Having experienced all of this and more in my life, and having learned what I've learned over the past three years of digging and reading, I could only agree with my fellow guest that no, I see no hope in the future. Hope is is a privilege that has rarely been afforded to people of my skin tone and hair texture in this exceptional country. The racism and white supremacy at work in our world today are the same as they were in 1955, 1901, 1878, 1790 and so on through the history of this country.
Hope is not what I feel. Hope is not what motivates me and my pursuit of social justice.
If I do not have hope, then why do I press on? Until a few months ago, I had only a sense of the answer, but no articulation. But having finished Coates' book, I have found a way to understand why I press onward. Rather than hope, I embrace the struggle.
The struggle is as old as this country, and began when the first Black slave set foot on this continent under the lash of a white master. It goes back to people like Frederick Douglas stealing their bodies from their masters and escaping North. It's Charles Ball fighting to reunite his family, when the Black family was not a recognized institution. It's Ida B. Wells-Barnett pushing for anti-lynching legislation as white legislators turned unhearing ears. It's Claudette Colvin kicking and fighting as the police dragged her off of a Montgomery bus. It's Mrs. Rosa Parks fighting against extrajudicial police killings in the dark ages of the 1940's, and fighting against housing discrimination in Detroit in the dark ages of the 1970's.

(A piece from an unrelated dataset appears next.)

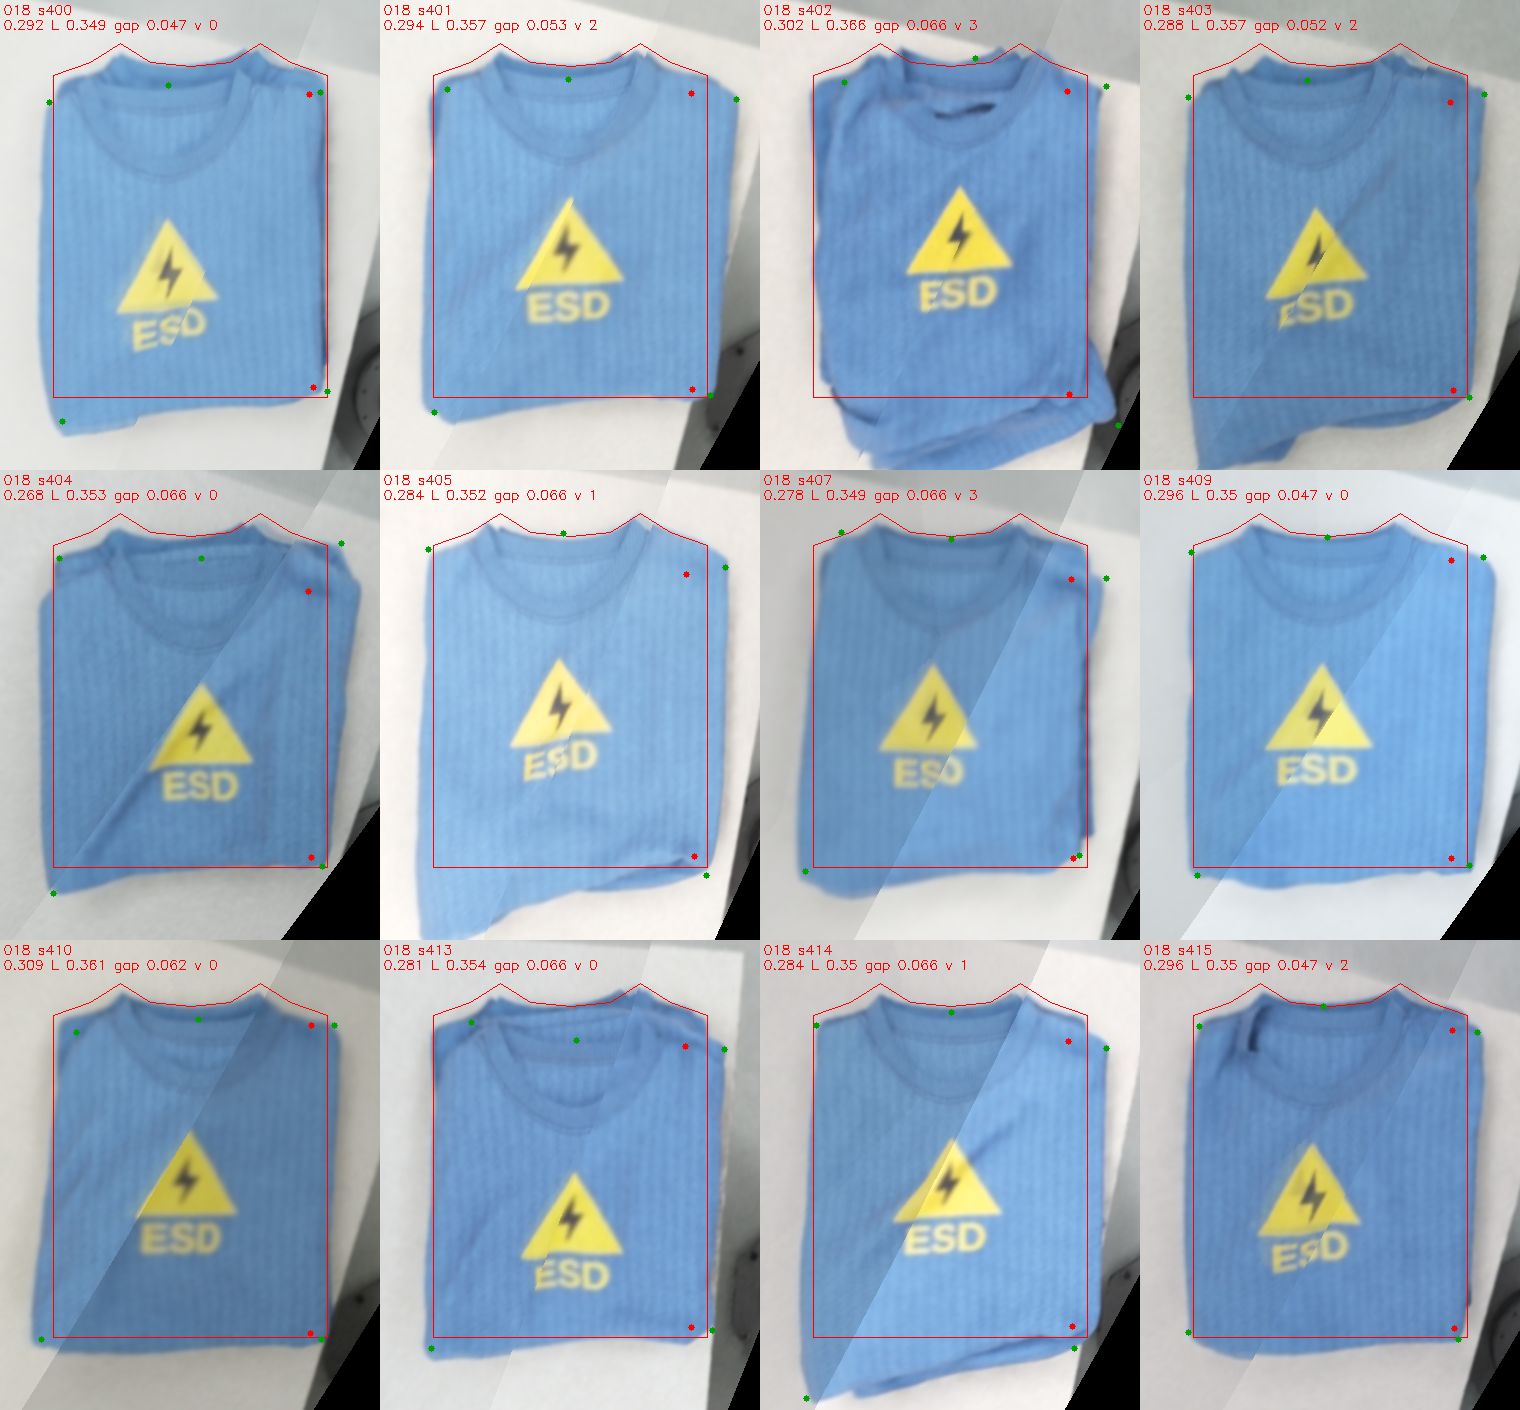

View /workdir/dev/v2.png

These individuals and millions of others fought against white supremacy, often with no hope in sight, no resolution in their lifetimes. As a Black American, fighting against white supremacy is my heritage, just as plunder is my country's.
The early days of the struggle. Image from US Slave |
As Coates writes, struggle is:
...a particular, specific enslaved woman, whose mind is active as your own, whose range of feeling is as vast as your own; who prefers the way the light falls in one particular spot in the woods, who enjoys fishing where the water eddies in a nearby stream, who loves her mother in her own complicated way, thinks her sister talks too loud, has a favorite cousin, a favorite season, who excels at dressmaking and knows, inside herself, that she is as intelligent and capable as anyone. “Slavery” is this same freedom and inscribes this love in its essential texts, a world in which these same professors hold this woman a slave, hold her mother a slave, her father a slave, her daughter a slave, and when this woman peers back into the generations all she sees is the enslaved. She can hope for more. She can imagine a future for her grandchildren. But when she dies, the world—which is really the only world she can ever know—ends. For this woman, enslavement is not a parable. It is damnation. It is the never-ending night. And the length of that night is most of our history. Never forget that we were enslaved in this country longer than we have been free. Never forget that for 250 years black people were born into chains—whole generations followed by more generations who knew nothing but chains.
You must struggle to truly remember this past in all its nuance, error and humanity.
It is my job, my lot, my calling to remember this past and to keep the flame burning for future generations. I must struggle, even when I see no hope. To fail to struggle is to give in and give up; it is akin to death. Make no mistake, this is a viable path that many have taken. I see it in the faces and actions of Ben Carson, Bill Cosby, and Clarence Thomas. The deaths of these living Black men have brought them temporary wealth and fame, but it has also wreaked havoc on the communities they betrayed. I want none of it.
No, I will not die. Not like that. I will struggle. And in so doing, I will live.